Le 4 septembre, Emmanuel Macron a annoncé que 26 pays occidentaux s’étaient engagés à déployer des troupes en Ukraine en appui du cessez-le-feu. Il a été immédiatement salué par Volodymyr Zelensky.
Quand on parle de cessez-le-feu, cela signifie que les combats s’interrompent, que les zones se démilitarisent, que les civils peuvent rejoindre leurs villages et leurs maisons, que la vie reprend peu à peu son cours… En général, des troupes neutres viennent alors s’assurer que les parties belligérantes ne reprennent pas le conflit. C’est le cas en Corée depuis 1953. Mais en est-on vraiment là?
Proposition française
Tout d’abord, regardons la proposition du président français: près d’une trentaine de pays enverraient des troupes, au sein d’une coalition dite «des volontaires», pour surveiller le cessez-le-feu. Toutefois, ces pays ont posé comme condition que les États-Unis maintiennent leur appui à l’Ukraine. Plusieurs raisons à cela: les USA sont les seuls à avoir suffisamment de moyens de renseignement, de munitions, de budget, pour rendre possible cette mission de surveillance. Or les États-Unis de Donald Trump souhaitent réduire leur engagement et que l’Europe «supporte ce fardeau». Par ailleurs, on trouve des dissensions au sein de cette coalition: l’Italie, par exemple, a annoncé qu’elle n’enverrait pas de troupes en Ukraine; son soutien prendra donc une autre forme… Enfin, pour envoyer des troupes d’autant de pays différents dans une zone de guerre, il faut des moyens de commandement communs et un cadre d’emploi unifié. Or ce rôle ne pourra pas être confié à l’OTAN, la Russie s’y opposerait.
Accord des deux parties?
Voilà en effet le deuxième point important: pour qu’il y ait un cessez-le-feu, il faut l’accord des deux belligérants. Depuis l’élection de D. Trump, les initiatives de paix se multiplient: en Turquie, en Alaska… sans succès pour l’instant. Pendant ce temps, les attaques se poursuivent des deux côtés, augmentant le nombre de morts et de blessés, y compris parmi la population civile. Rappelons-nous la phrase de Clémenceau, prononcée après la Première Guerre mondiale: «Il est plus facile de faire la guerre que la paix.» L’Ukraine maintient sa détermination et la Russie impose a minima l’annexion des régions russophones et la non-adhésion de son adversaire à l’OTAN. Le chemin est donc encore long pour un cessez-le-feu.

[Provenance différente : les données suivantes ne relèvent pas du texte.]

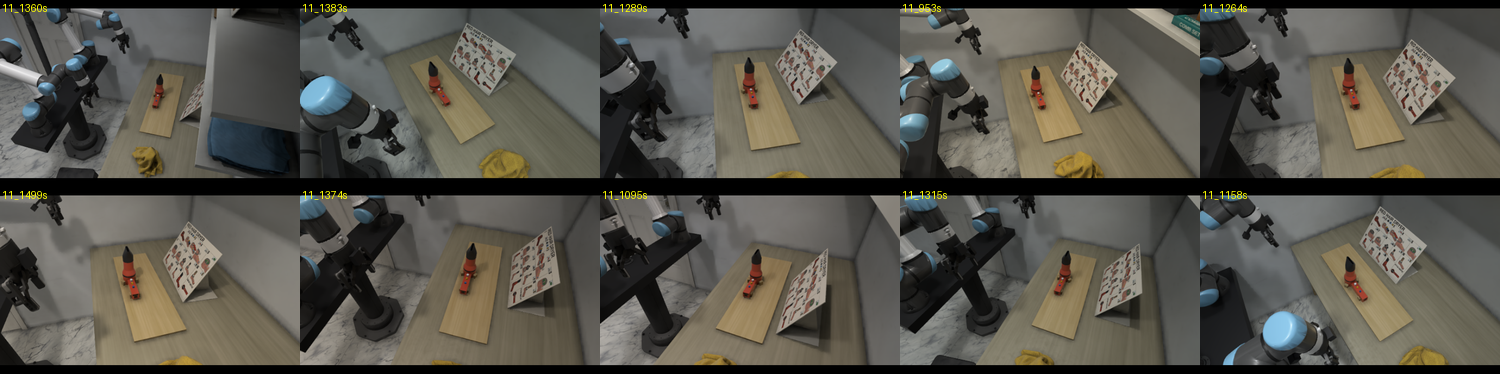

Comment expliquer alors cette annonce du président de la république, que l’on peut relier à celle de la présidente de la commission européenne dans laquelle elle confirme l’existence de plans nationaux en vue d’un déploiement de troupes multinationales? Pendant ce temps, la Chine a fait une impressionnante démonstration militaire avec un défilé gigantesque. En politique intérieure, la stabilité gouvernementale française est incertaine et les capacités financières en Europe s’enfoncent… Difficile alors de comprendre ce positionnement. Une piste peut-être: l’engagement dans un conflit permettrait à l’UE d’unir ses États autour d’un objectif commun et de prendre le chemin d’un grand État supranational. Emmanuel Macron n’a jamais caché cette ambition.